The immense potential of AI in pathological practice can be harnessed by improving workflows, eliminating simple mistakes, increasing diagnostic reproducibility, and revealing predictions that are impossible with the use of conventional visual methods by human pathologists. The clinically implemented AI applications are expected to be user-friendly, explainable, robust, manageable, and cost-effective. Considering the current limited clinical awareness and uncertainty about how AI tools can be introduced into real-life practice, caution should be paid to their deployment. Eventually, AI applications may be implemented and used appropriately, provided they are supported by human pathologists, standardized usage recommendations, and harmonization of AI applications with present information systems.

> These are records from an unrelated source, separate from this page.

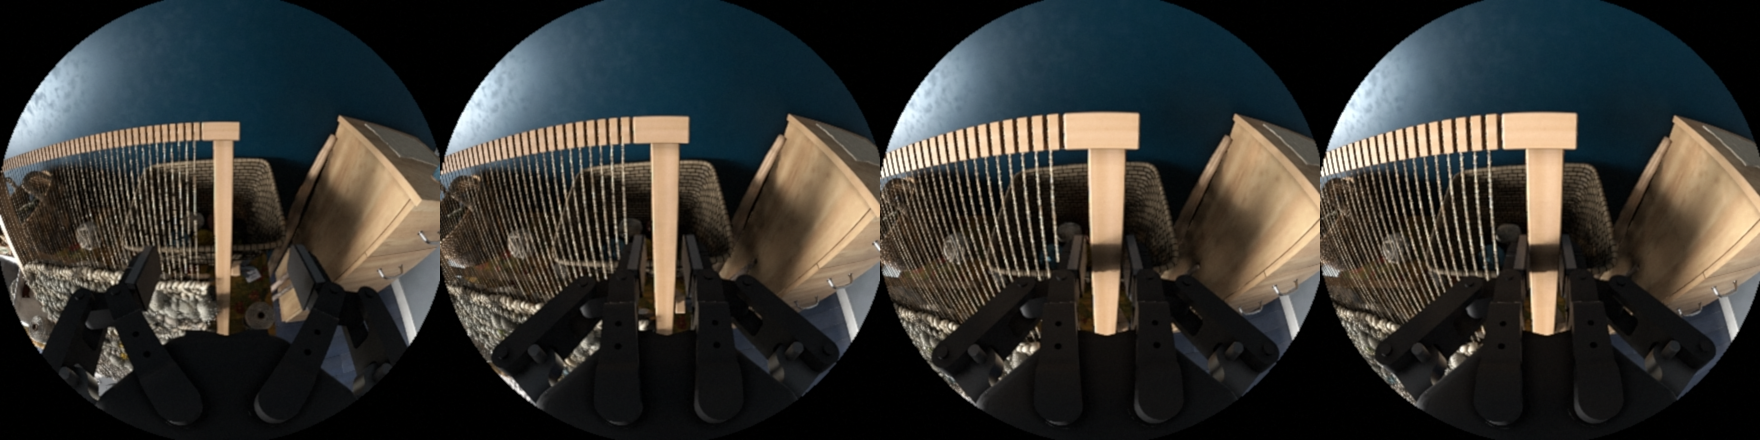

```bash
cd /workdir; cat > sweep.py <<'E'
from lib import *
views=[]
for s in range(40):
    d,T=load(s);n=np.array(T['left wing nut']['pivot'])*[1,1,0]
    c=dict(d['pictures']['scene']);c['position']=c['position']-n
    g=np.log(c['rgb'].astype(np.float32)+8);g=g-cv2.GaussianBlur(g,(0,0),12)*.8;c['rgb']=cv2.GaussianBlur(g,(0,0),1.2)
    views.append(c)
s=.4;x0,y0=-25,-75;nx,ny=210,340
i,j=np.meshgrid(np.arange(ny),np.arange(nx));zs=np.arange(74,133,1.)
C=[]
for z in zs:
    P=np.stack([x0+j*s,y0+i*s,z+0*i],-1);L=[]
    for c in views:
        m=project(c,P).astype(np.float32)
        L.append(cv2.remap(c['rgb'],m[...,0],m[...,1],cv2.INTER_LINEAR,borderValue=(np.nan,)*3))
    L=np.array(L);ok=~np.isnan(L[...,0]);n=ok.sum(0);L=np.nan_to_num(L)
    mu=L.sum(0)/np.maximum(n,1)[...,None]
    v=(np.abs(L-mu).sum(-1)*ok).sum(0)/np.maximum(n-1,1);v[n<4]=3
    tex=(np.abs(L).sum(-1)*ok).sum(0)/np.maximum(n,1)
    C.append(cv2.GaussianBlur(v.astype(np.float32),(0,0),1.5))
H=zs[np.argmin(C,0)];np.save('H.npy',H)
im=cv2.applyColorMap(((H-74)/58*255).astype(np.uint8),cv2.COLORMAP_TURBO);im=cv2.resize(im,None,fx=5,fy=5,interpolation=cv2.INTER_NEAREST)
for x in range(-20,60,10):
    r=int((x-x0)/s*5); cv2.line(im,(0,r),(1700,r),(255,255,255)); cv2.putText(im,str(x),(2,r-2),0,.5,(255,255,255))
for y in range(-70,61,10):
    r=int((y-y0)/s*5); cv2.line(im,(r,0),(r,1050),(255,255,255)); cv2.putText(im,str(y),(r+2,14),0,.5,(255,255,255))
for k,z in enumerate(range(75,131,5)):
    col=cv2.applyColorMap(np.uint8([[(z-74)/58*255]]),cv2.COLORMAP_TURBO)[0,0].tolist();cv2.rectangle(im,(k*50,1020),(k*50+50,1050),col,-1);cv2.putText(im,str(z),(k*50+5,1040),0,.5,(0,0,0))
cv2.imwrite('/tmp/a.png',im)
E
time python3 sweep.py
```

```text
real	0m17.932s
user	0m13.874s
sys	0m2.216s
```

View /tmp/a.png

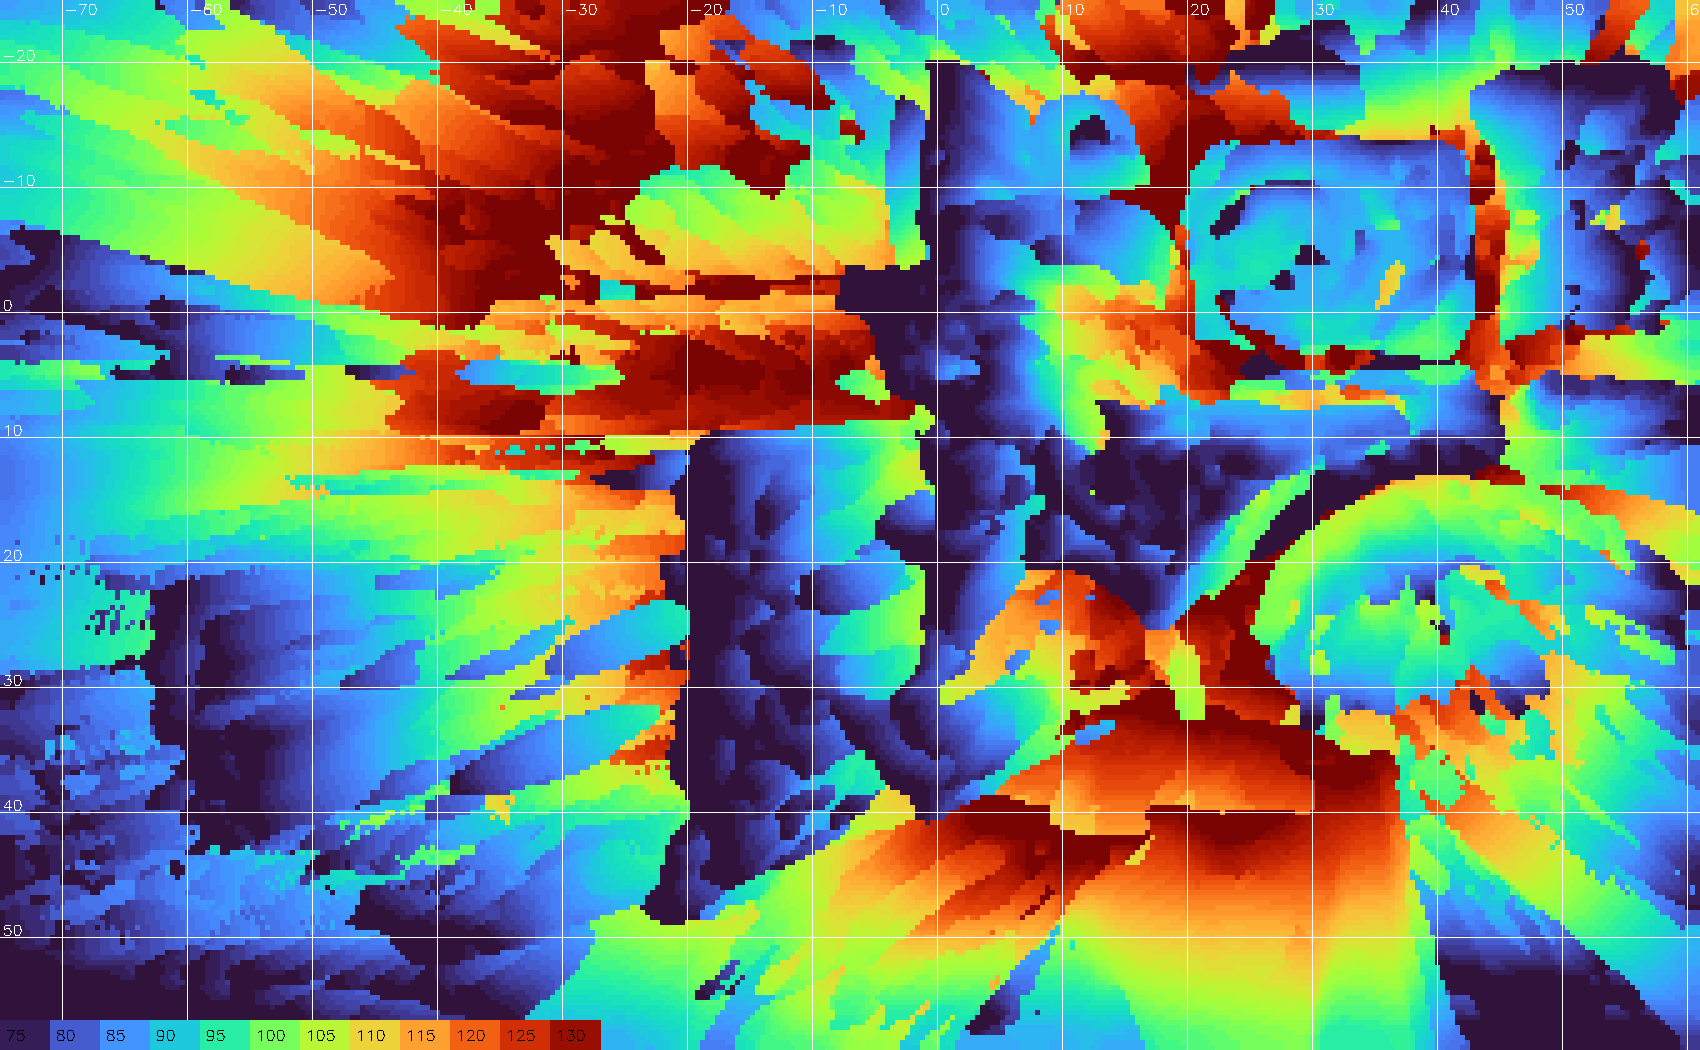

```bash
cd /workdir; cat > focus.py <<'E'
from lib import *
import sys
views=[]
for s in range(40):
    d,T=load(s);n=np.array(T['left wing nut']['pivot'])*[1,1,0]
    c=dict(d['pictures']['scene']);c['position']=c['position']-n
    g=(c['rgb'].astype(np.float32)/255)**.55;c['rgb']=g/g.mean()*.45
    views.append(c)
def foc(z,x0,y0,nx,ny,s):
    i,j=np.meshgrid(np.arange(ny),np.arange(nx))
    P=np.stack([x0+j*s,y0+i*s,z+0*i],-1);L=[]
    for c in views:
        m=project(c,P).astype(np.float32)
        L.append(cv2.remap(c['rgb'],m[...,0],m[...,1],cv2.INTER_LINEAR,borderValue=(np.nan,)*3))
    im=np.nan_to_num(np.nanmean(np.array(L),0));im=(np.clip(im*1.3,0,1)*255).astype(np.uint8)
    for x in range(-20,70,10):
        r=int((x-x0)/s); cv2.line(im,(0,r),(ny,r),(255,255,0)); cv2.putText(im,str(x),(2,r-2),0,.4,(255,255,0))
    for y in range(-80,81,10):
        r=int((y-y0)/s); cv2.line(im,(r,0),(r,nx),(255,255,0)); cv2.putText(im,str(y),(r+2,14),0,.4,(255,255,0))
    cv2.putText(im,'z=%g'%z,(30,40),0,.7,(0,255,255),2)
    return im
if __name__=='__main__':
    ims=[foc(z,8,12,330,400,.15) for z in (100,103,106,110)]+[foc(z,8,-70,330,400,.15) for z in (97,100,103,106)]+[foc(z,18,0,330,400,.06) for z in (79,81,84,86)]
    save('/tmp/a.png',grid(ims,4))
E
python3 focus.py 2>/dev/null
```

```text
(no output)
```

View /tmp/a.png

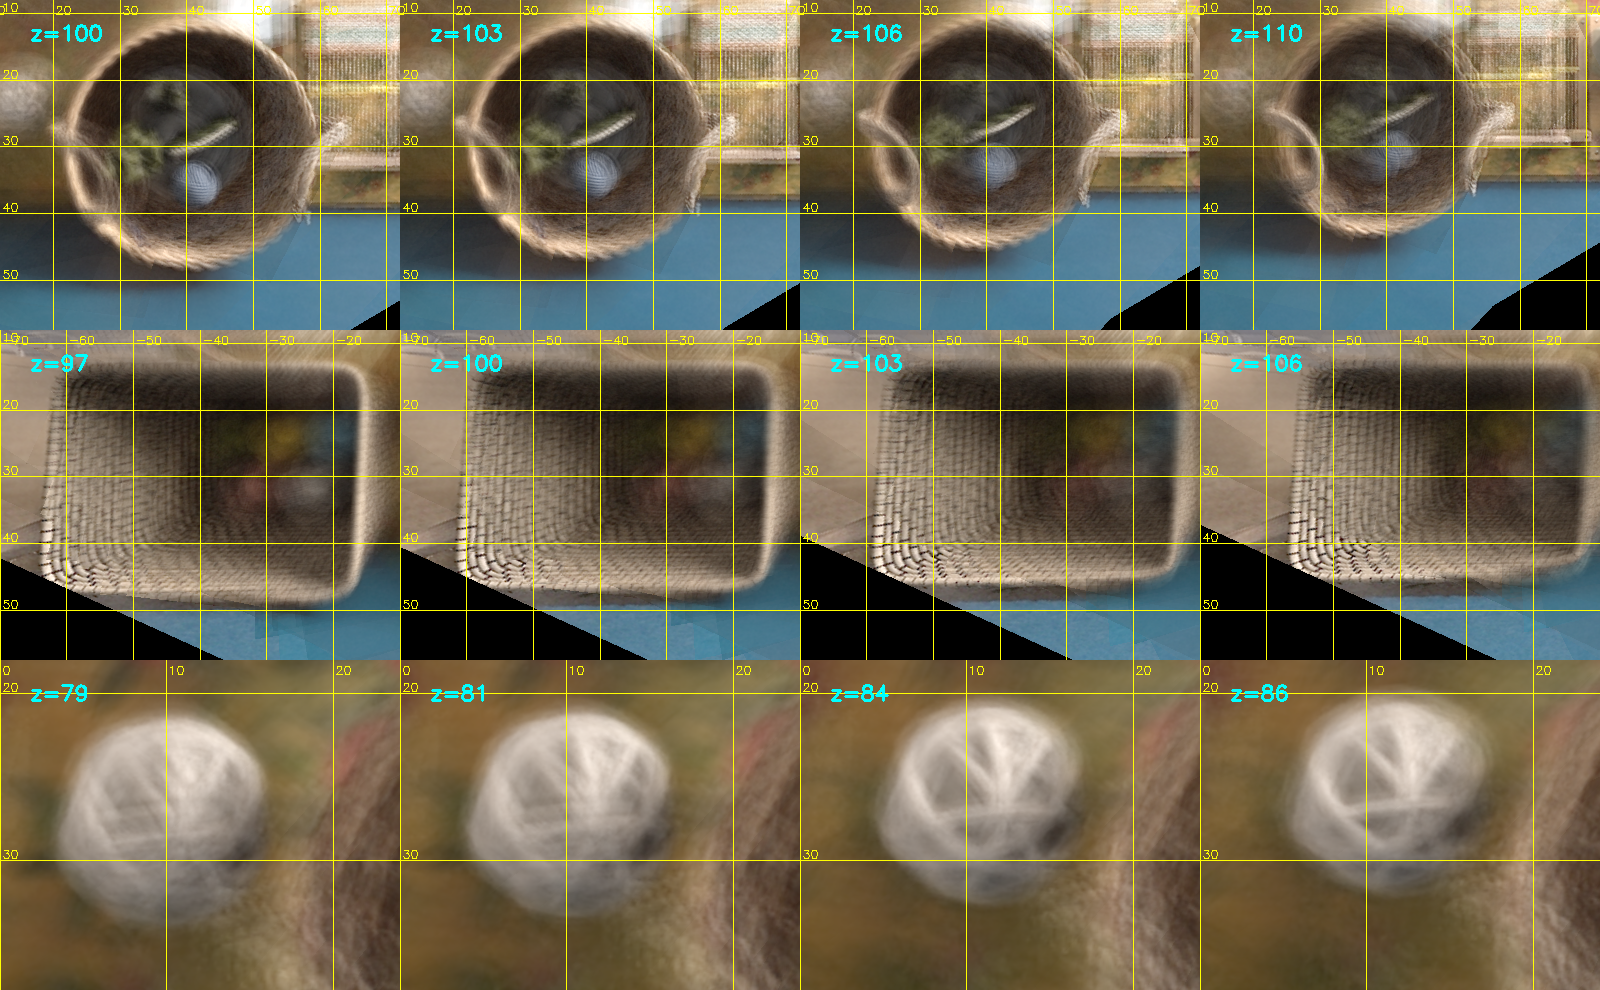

AI can play a pivotal role in the practice of pathologists and the development of precision medicine for GI cancers. However, there are various barriers to its effective implementation. To overcome these barriers and implement AI at the practice level, it is necessary to work with a range of stakeholders, including pathologists, clinicians, developers, regulators, and device vendors, to establish a strong network to grab true needs, expand the market, and use the application safely and efficiently.